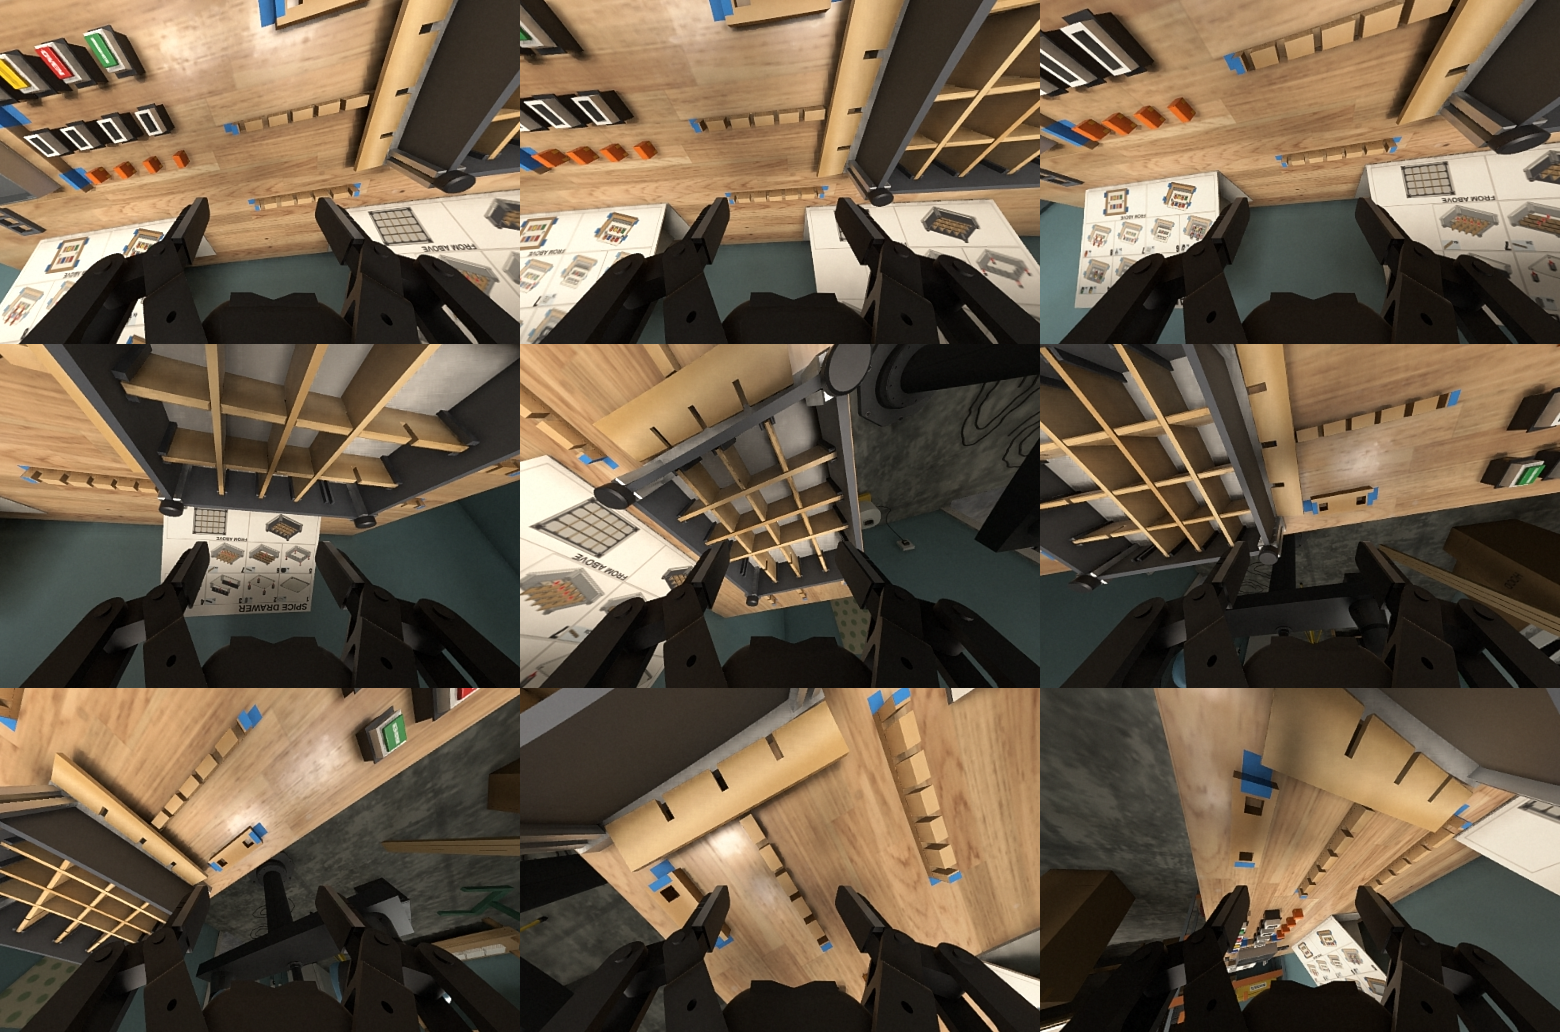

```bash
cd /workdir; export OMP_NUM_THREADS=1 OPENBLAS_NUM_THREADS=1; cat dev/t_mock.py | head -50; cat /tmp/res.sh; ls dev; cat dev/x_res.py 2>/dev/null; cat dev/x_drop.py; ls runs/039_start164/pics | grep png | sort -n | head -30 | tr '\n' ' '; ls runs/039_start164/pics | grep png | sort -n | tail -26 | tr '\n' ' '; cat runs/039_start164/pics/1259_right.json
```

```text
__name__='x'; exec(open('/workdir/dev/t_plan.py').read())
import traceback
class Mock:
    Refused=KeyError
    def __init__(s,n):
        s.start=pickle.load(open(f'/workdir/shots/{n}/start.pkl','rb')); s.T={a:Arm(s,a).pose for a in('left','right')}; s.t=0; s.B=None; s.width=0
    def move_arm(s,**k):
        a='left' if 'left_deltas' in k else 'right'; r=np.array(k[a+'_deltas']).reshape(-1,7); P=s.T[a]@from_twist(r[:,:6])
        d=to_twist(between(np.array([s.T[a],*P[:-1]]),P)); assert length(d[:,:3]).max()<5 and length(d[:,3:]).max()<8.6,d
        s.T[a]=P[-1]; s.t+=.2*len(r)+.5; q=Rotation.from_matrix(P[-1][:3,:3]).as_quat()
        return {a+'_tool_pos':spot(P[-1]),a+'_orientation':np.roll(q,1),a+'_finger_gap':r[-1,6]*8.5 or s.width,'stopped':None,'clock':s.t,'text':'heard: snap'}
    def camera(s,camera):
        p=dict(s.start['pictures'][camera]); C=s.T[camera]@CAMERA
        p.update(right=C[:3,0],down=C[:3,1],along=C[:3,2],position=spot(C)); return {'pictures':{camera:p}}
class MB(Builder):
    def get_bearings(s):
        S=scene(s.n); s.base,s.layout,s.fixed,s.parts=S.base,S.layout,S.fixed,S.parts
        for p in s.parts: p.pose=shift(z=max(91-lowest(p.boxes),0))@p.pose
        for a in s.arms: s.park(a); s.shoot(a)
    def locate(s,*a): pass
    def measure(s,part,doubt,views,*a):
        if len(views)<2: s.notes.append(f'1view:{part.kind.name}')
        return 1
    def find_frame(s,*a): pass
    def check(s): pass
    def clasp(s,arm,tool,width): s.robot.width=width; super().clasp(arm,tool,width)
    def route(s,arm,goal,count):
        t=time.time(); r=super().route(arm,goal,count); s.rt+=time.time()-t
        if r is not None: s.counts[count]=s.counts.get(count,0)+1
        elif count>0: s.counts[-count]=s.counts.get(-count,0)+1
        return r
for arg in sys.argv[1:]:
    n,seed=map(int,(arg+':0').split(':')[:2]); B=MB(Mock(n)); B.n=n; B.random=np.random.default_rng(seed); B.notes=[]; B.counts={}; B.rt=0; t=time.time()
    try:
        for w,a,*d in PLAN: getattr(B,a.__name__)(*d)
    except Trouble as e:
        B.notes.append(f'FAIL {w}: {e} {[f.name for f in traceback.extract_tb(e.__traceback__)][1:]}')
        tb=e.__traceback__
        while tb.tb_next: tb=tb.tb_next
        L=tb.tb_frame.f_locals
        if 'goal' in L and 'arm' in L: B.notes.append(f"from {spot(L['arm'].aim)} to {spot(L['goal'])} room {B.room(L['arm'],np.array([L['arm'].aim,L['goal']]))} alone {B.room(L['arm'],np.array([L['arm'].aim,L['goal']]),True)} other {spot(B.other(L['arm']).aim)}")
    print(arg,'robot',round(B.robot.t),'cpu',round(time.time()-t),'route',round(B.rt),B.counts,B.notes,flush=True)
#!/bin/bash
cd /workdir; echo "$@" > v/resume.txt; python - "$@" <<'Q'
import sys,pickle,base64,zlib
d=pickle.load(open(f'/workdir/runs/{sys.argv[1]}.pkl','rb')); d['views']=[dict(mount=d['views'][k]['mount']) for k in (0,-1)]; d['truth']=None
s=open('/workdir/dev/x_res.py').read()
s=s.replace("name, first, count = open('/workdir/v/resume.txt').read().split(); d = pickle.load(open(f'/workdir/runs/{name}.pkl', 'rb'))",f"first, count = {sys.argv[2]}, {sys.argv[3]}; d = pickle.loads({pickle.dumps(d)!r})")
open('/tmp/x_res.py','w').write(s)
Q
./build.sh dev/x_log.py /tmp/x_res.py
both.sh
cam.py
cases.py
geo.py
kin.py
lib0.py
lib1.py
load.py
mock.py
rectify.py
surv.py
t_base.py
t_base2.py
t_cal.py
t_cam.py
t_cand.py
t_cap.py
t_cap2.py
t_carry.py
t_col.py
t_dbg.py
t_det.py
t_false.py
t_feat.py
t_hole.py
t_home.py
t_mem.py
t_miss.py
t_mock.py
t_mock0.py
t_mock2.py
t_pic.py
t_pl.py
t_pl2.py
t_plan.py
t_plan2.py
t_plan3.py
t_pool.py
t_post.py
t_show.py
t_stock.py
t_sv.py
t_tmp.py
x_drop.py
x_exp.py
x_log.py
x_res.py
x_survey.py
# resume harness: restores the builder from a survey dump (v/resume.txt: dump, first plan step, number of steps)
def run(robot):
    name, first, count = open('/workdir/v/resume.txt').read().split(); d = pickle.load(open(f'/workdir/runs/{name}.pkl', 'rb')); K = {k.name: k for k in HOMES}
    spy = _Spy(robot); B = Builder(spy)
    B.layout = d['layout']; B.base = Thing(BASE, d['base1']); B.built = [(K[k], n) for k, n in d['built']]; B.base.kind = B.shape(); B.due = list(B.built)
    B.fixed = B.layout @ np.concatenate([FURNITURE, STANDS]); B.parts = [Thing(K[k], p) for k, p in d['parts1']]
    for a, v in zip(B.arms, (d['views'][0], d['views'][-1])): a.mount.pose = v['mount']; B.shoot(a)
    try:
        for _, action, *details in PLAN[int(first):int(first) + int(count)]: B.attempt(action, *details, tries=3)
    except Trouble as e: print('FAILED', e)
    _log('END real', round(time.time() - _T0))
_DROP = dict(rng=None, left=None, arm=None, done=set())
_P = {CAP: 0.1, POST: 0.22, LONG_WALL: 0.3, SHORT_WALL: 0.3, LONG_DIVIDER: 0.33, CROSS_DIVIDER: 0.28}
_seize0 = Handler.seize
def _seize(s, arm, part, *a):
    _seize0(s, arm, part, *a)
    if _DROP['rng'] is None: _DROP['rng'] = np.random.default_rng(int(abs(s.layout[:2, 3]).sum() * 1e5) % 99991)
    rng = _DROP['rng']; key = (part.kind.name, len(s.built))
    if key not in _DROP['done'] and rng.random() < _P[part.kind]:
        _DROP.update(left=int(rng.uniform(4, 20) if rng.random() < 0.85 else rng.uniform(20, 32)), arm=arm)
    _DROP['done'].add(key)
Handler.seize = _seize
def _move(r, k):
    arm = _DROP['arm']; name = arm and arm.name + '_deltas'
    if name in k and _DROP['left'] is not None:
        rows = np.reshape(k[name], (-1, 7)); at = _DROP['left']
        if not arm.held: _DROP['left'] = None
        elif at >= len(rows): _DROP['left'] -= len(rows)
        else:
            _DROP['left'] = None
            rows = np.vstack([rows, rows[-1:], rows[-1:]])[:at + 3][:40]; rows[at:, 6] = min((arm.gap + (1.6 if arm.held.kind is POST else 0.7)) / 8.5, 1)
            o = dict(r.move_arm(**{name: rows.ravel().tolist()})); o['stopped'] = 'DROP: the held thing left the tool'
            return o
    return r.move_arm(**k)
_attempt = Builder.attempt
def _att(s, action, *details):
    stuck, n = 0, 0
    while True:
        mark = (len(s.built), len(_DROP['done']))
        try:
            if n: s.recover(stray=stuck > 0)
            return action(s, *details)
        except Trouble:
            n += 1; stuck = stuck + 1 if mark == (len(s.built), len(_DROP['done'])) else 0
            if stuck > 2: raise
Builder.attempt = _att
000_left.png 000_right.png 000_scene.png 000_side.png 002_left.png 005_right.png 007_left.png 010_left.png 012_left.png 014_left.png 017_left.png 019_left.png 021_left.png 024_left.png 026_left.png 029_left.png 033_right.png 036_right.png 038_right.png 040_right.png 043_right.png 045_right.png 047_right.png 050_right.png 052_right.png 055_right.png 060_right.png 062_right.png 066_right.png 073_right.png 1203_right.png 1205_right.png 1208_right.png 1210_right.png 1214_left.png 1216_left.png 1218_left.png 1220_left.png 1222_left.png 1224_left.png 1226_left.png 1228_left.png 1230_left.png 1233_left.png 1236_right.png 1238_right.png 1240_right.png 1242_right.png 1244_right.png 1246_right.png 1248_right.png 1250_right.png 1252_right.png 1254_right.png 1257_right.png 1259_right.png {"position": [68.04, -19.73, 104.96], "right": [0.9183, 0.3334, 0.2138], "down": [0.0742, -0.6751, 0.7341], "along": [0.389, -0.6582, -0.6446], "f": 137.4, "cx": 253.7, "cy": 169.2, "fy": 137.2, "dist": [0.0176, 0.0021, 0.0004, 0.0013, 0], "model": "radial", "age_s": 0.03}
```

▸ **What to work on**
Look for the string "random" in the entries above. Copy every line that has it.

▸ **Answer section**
    n,seed=map(int,(arg+':0').split(':')[:2]); B=MB(Mock(n)); B.n=n; B.random=np.random.default_rng(seed); B.notes=[]; B.counts={}; B.rt=0; t=time.time()
    if _DROP['rng'] is None: _DROP['rng'] = np.random.default_rng(int(abs(s.layout[:2, 3]).sum() * 1e5) % 99991)
    if key not in _DROP['done'] and rng.random() < _P[part.kind]:
        _DROP.update(left=int(rng.uniform(4, 20) if rng.random() < 0.85 else rng.uniform(20, 32)), arm=arm)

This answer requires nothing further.